At the Pentagon, members of Ms.
Clarke’s staff marveled at the way the analysts seamlessly incorporated
material from talking points and briefings as if it was their own.
“You could see that they were messaging,”
Mr. Krueger said. “You could see they were taking verbatim what the secretary
was saying or what the technical specialists were saying. And they were saying
it over and over and over.” Some days, he added, “We were able to click on
every single station and every one of our folks were up there delivering our
message. You’d look at them and say, ‘This is working.’ ”

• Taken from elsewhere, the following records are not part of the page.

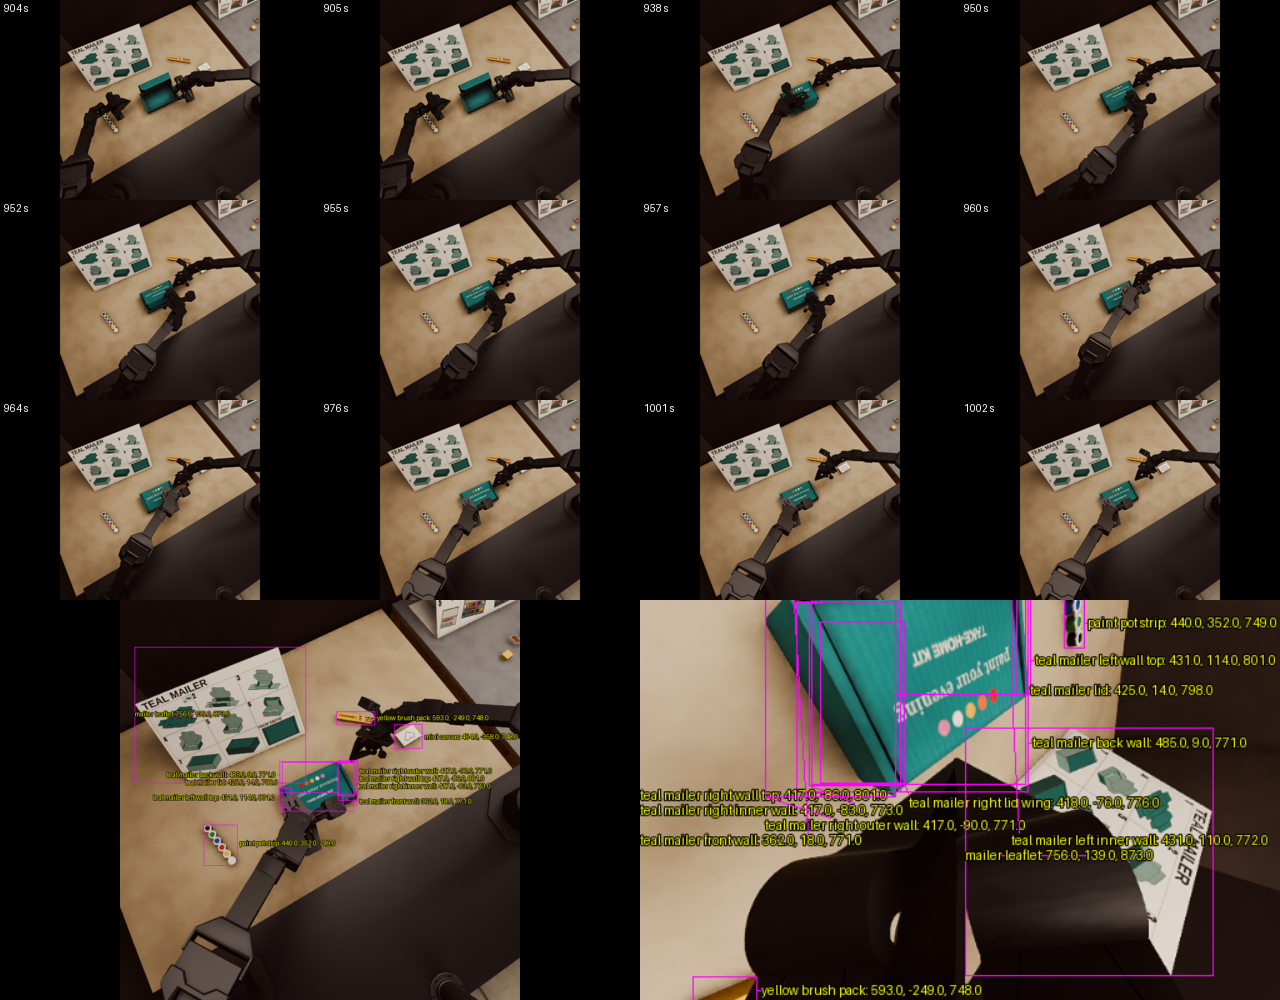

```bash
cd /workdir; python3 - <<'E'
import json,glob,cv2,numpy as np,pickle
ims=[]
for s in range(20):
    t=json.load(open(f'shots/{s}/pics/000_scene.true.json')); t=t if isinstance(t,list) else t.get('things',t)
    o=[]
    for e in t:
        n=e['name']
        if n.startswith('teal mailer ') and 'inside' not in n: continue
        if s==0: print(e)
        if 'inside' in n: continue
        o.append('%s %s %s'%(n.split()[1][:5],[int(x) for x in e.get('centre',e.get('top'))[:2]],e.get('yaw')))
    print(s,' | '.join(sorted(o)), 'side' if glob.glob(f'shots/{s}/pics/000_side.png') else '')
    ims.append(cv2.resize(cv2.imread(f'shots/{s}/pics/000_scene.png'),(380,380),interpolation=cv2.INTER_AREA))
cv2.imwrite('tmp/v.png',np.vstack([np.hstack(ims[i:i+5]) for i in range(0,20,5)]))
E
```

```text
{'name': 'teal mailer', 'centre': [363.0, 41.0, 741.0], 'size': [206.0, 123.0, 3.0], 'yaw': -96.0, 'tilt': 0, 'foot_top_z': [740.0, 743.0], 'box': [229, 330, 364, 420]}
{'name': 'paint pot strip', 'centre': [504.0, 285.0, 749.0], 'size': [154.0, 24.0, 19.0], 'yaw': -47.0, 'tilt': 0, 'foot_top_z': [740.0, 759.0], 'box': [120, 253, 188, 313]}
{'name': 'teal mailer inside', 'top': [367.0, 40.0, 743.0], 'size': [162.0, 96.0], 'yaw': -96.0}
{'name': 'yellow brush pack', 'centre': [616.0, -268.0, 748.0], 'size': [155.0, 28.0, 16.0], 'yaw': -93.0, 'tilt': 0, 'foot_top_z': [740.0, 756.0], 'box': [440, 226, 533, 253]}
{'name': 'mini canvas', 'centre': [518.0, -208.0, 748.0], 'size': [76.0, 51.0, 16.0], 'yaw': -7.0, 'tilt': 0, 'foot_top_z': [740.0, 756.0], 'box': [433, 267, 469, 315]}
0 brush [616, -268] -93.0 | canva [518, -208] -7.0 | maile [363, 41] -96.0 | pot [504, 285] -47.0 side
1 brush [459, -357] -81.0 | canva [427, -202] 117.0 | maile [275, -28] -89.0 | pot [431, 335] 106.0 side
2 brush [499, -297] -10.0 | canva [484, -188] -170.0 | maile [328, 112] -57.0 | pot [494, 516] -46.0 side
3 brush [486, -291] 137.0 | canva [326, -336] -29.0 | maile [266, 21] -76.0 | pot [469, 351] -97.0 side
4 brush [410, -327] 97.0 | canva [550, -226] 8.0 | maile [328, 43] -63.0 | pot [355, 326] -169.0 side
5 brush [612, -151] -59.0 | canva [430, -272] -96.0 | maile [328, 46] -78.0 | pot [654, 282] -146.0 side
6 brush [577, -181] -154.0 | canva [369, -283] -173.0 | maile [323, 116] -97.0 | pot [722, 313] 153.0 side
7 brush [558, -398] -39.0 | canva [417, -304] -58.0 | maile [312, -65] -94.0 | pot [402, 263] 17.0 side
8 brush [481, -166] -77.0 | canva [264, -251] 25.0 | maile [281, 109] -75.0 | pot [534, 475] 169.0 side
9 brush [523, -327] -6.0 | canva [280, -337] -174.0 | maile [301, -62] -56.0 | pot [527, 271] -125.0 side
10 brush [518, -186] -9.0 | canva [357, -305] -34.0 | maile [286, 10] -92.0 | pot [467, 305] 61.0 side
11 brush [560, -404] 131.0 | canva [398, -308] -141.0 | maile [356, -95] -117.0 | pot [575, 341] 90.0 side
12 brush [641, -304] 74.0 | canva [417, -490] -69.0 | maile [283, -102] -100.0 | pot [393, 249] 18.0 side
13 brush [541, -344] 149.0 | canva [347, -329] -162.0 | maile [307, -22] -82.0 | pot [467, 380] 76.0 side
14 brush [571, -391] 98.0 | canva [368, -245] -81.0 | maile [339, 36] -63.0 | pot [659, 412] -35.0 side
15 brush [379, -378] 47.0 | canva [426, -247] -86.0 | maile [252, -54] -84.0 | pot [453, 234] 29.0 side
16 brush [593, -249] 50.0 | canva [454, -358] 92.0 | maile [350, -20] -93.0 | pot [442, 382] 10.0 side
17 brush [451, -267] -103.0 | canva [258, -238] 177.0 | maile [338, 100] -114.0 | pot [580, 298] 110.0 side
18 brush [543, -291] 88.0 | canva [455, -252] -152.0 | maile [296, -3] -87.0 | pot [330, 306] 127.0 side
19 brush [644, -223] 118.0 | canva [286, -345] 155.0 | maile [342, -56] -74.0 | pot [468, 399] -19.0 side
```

On April 12, 2003, with major combat
almost over, Mr. Rumsfeld drafted a memorandum to Ms. Clarke. “Let’s think
about having some of the folks who did such a good job as talking heads in
after this thing is over,” he wrote.
By summer, though, the first signs
of the insurgency had emerged. Reports from journalists based in Baghdad were
increasingly suffused with the imagery of mayhem.
The Pentagon did not have to search
far for a counterweight.
It was time, an internal Pentagon
strategy memorandum urged, to “re-energize surrogates and message-force
multipliers,” starting with the military analysts.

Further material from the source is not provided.